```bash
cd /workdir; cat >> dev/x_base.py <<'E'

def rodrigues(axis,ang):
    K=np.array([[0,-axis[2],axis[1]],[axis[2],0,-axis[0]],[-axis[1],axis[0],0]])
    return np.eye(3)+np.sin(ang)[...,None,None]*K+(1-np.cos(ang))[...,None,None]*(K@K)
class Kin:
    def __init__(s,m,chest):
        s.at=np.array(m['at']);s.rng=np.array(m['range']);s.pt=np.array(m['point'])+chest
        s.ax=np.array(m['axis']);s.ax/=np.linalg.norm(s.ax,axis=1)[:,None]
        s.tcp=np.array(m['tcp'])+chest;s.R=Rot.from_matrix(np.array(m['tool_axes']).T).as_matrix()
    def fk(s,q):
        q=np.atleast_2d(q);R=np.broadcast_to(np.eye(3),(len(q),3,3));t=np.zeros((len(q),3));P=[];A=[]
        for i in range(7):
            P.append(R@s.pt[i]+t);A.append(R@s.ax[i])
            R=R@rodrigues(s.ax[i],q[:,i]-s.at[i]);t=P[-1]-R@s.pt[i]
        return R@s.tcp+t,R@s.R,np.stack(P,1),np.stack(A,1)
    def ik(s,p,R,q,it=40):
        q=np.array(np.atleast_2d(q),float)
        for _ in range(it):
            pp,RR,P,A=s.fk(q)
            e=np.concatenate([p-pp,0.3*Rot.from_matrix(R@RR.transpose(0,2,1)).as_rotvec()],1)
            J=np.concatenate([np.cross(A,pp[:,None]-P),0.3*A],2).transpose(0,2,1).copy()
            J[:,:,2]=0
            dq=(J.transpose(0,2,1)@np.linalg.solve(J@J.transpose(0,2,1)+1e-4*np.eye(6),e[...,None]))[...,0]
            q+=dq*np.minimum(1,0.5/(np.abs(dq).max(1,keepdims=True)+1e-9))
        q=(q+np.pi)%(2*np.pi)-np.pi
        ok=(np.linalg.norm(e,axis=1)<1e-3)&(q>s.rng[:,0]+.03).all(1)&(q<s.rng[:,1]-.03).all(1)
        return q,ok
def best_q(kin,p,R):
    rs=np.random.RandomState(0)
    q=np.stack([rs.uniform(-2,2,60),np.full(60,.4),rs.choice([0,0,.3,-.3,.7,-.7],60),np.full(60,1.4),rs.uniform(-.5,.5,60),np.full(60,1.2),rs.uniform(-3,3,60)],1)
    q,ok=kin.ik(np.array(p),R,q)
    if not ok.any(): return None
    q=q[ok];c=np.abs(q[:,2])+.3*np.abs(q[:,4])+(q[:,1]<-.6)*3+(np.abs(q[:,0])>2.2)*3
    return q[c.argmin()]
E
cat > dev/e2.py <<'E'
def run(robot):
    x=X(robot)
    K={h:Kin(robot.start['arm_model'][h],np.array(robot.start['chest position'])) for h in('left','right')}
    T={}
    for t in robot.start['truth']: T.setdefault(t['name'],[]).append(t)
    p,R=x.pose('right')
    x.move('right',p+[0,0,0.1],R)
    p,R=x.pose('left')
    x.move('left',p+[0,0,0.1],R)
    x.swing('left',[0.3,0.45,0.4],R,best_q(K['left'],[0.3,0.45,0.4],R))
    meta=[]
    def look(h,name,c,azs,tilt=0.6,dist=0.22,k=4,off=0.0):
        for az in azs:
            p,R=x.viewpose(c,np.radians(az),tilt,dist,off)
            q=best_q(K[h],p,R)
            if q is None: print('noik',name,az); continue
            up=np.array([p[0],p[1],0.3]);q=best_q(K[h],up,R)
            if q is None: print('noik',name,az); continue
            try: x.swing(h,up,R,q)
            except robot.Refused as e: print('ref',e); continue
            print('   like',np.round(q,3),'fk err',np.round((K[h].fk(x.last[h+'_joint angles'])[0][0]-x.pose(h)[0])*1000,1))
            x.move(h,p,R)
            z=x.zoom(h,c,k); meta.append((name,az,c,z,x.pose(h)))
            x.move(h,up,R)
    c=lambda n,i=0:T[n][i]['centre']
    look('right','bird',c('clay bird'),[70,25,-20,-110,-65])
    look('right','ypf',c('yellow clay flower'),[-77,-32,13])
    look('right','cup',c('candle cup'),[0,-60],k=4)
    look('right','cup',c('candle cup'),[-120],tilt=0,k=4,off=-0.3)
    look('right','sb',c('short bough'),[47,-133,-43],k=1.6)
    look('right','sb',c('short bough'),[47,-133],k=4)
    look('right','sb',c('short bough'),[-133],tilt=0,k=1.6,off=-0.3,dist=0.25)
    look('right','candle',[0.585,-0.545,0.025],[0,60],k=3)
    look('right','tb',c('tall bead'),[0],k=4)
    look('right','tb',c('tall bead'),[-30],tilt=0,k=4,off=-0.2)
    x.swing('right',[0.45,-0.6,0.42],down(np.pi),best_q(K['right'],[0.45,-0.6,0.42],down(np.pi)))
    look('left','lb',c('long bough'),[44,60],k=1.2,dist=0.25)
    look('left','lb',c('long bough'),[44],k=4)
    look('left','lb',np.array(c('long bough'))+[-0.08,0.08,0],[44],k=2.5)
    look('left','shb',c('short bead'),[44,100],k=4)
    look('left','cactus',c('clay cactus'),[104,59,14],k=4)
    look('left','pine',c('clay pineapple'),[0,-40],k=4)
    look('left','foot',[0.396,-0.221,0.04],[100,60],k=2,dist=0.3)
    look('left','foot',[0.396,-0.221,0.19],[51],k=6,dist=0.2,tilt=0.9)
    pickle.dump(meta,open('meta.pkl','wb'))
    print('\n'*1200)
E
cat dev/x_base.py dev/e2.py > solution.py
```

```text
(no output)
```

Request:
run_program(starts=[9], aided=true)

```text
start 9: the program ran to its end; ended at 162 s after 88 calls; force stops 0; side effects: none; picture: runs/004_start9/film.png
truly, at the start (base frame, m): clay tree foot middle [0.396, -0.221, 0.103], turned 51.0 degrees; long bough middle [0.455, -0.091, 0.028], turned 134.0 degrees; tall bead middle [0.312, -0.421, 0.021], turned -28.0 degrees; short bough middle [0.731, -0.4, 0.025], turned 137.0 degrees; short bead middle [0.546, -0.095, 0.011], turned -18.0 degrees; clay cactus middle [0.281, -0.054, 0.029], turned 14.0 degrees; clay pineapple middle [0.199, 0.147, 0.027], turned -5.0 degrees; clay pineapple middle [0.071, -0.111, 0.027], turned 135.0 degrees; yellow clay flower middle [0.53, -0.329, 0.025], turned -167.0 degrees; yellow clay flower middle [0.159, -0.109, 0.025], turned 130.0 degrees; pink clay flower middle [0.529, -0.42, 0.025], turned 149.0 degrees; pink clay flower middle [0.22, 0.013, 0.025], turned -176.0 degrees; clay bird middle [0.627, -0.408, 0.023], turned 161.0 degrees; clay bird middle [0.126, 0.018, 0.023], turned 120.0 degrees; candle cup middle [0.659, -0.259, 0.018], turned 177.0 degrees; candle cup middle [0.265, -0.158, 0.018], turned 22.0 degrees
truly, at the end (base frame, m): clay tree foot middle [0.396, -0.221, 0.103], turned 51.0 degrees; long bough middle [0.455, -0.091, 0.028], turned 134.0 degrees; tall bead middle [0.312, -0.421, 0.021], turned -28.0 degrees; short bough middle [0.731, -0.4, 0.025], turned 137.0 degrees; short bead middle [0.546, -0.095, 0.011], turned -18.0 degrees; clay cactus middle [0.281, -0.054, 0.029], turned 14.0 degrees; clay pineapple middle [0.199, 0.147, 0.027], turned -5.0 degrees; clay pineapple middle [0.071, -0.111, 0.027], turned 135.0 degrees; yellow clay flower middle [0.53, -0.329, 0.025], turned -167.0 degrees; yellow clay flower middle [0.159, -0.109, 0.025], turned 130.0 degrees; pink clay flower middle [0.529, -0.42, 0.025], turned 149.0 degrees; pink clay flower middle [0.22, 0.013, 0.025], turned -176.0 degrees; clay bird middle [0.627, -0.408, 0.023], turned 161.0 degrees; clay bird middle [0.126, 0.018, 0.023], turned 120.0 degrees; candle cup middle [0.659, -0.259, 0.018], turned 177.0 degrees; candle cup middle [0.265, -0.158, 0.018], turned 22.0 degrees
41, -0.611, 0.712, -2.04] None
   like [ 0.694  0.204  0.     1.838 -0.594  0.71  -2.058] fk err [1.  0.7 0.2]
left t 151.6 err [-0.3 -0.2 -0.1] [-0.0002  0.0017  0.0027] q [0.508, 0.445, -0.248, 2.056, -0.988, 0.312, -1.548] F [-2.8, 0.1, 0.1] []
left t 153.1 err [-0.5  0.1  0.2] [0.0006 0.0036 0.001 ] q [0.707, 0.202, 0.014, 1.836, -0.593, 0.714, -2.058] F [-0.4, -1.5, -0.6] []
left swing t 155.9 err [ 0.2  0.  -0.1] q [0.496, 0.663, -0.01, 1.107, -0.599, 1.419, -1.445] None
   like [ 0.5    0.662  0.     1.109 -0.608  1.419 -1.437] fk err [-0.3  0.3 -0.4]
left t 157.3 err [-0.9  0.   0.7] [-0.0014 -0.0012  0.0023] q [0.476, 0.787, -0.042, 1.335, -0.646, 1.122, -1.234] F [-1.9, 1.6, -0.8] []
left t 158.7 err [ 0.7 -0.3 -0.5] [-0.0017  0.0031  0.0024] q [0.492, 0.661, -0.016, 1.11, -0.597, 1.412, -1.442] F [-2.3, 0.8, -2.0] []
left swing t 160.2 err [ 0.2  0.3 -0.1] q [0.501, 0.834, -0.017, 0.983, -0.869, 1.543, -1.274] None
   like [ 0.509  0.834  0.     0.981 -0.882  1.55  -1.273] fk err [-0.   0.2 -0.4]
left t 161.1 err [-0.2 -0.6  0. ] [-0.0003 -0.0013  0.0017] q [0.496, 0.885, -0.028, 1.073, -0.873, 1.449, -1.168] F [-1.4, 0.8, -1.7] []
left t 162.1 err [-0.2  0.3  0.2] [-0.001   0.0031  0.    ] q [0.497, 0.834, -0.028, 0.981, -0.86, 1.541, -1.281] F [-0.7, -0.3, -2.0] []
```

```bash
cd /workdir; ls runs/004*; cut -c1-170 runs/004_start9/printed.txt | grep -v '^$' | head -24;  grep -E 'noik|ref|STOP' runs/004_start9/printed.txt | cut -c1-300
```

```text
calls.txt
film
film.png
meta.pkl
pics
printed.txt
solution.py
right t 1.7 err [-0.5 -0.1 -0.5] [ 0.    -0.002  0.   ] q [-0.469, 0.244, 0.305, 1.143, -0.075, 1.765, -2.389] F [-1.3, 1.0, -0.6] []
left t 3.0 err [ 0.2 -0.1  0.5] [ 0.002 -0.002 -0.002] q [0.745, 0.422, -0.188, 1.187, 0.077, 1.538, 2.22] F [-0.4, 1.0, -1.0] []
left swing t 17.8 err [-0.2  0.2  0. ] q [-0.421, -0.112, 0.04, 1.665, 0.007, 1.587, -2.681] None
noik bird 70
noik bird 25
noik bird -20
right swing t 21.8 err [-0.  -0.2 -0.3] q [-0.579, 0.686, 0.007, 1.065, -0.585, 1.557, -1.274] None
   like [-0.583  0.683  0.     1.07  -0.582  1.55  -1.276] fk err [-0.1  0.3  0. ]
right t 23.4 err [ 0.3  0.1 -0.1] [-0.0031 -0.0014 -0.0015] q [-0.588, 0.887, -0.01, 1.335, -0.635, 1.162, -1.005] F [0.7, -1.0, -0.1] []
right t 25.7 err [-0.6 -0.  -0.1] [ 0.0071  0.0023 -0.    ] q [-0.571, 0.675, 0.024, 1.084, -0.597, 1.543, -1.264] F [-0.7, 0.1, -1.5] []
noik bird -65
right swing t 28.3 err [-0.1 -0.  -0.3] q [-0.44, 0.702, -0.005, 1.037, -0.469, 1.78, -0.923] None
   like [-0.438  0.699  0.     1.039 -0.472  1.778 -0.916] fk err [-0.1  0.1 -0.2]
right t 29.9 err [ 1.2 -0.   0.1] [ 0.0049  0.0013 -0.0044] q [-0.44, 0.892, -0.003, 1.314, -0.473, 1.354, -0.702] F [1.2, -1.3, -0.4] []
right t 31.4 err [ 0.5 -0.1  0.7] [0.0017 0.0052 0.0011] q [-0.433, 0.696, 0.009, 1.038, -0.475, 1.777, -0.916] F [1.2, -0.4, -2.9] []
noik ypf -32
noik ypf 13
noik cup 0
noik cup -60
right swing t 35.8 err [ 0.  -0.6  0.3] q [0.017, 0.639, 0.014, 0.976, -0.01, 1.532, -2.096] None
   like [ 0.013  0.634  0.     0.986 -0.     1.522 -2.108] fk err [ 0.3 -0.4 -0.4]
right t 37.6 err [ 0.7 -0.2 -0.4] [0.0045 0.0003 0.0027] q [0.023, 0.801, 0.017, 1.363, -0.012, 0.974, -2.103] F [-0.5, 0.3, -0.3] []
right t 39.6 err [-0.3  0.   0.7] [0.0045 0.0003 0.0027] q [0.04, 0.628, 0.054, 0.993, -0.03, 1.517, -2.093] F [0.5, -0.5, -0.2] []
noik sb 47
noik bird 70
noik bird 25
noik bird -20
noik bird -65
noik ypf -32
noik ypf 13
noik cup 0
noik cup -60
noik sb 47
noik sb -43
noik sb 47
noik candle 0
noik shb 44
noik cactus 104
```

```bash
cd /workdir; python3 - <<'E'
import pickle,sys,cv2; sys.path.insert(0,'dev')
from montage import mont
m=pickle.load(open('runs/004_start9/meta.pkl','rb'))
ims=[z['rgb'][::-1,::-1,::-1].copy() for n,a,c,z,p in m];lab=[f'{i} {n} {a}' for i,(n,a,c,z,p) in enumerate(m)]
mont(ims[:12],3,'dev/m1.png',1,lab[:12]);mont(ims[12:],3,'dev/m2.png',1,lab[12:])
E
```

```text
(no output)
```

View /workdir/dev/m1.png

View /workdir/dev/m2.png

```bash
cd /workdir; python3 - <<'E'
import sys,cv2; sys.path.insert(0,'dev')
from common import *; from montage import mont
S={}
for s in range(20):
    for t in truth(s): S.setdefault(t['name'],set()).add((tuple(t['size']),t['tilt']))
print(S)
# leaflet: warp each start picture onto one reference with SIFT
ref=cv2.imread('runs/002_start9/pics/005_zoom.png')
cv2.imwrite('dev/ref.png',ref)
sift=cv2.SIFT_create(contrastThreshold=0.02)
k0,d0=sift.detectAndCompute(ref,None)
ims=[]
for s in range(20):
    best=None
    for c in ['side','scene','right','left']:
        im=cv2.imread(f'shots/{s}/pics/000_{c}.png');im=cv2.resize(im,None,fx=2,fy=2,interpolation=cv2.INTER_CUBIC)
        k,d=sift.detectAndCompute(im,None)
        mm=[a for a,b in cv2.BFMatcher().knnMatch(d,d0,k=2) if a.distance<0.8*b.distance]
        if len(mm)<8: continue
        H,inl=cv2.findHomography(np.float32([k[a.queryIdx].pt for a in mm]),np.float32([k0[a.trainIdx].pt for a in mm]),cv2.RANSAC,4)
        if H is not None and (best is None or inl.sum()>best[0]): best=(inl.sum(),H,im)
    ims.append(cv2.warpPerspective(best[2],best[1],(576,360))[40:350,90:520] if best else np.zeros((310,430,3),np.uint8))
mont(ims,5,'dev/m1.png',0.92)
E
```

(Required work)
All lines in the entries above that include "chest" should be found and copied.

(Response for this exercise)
    def __init__(s,m,chest):
        s.at=np.array(m['at']);s.rng=np.array(m['range']);s.pt=np.array(m['point'])+chest
        s.tcp=np.array(m['tcp'])+chest;s.R=Rot.from_matrix(np.array(m['tool_axes']).T).as_matrix()
    K={h:Kin(robot.start['arm_model'][h],np.array(robot.start['chest position'])) for h in('left','right')}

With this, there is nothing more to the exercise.